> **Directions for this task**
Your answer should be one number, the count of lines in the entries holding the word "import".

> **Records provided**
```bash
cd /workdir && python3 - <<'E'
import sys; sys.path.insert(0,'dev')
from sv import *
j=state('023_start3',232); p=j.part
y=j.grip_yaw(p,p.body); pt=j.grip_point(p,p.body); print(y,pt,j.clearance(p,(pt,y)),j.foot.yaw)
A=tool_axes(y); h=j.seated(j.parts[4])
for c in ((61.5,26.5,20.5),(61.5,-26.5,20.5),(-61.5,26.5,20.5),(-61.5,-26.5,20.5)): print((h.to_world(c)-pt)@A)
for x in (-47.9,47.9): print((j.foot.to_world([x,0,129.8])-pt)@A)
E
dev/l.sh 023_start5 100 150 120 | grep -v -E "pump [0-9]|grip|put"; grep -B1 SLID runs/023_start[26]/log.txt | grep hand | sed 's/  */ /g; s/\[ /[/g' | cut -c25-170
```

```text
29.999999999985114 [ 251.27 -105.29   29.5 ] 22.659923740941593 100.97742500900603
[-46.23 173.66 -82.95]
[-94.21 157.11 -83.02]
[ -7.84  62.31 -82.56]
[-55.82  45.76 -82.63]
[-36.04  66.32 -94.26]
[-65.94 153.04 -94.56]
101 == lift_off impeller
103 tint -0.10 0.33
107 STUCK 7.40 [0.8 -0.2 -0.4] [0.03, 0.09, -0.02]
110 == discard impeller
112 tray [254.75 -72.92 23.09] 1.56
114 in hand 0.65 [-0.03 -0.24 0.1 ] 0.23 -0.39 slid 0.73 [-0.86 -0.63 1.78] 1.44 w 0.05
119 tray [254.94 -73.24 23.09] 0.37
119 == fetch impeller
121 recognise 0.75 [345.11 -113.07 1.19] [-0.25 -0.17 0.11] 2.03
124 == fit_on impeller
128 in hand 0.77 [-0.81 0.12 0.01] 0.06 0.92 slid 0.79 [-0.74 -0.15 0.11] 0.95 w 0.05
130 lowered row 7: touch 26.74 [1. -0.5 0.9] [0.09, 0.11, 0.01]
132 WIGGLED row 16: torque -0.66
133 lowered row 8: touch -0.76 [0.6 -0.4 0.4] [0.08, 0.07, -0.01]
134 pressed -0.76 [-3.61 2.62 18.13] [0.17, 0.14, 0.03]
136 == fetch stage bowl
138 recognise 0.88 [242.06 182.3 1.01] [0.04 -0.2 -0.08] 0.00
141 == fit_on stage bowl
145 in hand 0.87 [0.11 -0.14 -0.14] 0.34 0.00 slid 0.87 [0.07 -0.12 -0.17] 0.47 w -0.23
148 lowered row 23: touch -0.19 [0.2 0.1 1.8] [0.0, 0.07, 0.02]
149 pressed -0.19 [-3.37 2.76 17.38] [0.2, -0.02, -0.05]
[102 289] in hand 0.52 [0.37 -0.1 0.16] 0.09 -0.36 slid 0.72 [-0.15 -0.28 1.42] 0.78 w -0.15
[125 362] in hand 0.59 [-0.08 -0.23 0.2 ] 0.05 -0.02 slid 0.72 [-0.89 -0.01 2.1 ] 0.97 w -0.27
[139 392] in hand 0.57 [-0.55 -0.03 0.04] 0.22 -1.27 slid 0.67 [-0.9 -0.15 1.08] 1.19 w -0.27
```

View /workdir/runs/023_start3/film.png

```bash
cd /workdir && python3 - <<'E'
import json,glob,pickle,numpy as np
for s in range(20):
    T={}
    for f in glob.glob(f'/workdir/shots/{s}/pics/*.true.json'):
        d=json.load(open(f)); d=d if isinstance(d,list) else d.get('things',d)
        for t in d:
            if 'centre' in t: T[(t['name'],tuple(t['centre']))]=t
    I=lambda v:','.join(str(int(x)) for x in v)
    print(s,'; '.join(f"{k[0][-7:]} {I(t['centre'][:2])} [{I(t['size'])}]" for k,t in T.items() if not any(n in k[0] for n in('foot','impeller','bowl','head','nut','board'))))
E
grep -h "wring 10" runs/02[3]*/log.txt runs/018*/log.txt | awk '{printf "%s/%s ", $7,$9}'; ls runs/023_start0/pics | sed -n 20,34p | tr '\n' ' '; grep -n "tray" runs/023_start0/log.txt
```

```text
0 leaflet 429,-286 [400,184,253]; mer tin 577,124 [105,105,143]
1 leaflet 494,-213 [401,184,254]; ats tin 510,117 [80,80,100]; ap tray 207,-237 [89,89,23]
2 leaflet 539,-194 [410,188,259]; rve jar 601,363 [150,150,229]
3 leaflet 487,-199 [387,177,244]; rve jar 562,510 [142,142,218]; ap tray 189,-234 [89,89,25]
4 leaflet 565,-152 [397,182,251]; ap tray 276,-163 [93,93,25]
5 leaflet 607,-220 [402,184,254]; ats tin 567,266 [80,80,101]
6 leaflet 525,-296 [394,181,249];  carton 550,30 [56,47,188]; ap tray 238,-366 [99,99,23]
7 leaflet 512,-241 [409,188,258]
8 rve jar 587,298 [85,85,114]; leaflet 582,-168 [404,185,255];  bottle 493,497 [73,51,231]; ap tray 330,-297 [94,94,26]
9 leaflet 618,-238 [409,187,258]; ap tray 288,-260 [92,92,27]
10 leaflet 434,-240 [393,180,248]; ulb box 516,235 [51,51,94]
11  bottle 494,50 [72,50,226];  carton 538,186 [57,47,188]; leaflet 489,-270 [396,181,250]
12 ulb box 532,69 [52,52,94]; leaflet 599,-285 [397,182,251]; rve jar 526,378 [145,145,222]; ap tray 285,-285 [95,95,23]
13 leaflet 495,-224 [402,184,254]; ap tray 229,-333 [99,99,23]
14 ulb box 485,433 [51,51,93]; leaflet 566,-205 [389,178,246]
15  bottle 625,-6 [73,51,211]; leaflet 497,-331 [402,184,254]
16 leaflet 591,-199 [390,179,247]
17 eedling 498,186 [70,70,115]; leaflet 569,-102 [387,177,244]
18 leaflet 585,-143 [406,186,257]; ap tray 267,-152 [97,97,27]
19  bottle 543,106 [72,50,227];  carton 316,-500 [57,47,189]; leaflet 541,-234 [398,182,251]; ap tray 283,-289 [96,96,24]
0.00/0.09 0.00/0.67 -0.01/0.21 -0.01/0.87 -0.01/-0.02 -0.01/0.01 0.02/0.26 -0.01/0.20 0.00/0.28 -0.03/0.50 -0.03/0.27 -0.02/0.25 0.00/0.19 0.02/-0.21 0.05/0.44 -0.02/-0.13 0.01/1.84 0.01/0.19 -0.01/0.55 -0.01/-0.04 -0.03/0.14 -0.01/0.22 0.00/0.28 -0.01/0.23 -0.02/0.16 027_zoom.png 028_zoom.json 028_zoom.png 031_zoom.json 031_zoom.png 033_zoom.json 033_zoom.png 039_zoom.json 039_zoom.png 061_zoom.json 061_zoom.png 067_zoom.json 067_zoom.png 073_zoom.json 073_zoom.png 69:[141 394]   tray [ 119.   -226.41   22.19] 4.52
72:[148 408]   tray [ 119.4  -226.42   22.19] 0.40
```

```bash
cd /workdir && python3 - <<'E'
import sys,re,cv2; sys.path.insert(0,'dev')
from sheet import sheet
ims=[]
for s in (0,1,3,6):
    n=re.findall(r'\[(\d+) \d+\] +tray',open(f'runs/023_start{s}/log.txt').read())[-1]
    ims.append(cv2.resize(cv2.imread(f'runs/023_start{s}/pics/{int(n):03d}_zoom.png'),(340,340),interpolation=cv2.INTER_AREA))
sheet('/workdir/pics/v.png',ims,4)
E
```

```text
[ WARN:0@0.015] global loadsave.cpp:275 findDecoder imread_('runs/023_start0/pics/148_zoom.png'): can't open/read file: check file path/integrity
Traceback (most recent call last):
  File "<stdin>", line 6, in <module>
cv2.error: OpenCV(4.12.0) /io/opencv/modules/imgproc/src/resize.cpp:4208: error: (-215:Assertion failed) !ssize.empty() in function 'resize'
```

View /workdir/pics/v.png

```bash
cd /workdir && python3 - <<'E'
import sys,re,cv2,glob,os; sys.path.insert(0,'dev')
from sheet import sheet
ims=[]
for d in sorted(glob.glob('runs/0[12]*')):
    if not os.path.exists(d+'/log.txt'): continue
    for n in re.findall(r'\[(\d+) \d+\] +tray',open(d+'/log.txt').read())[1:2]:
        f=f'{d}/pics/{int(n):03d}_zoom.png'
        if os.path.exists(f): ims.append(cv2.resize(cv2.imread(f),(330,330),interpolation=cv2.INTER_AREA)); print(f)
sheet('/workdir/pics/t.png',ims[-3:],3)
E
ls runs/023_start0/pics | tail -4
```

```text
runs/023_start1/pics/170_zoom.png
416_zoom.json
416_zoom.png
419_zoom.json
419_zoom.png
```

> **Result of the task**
7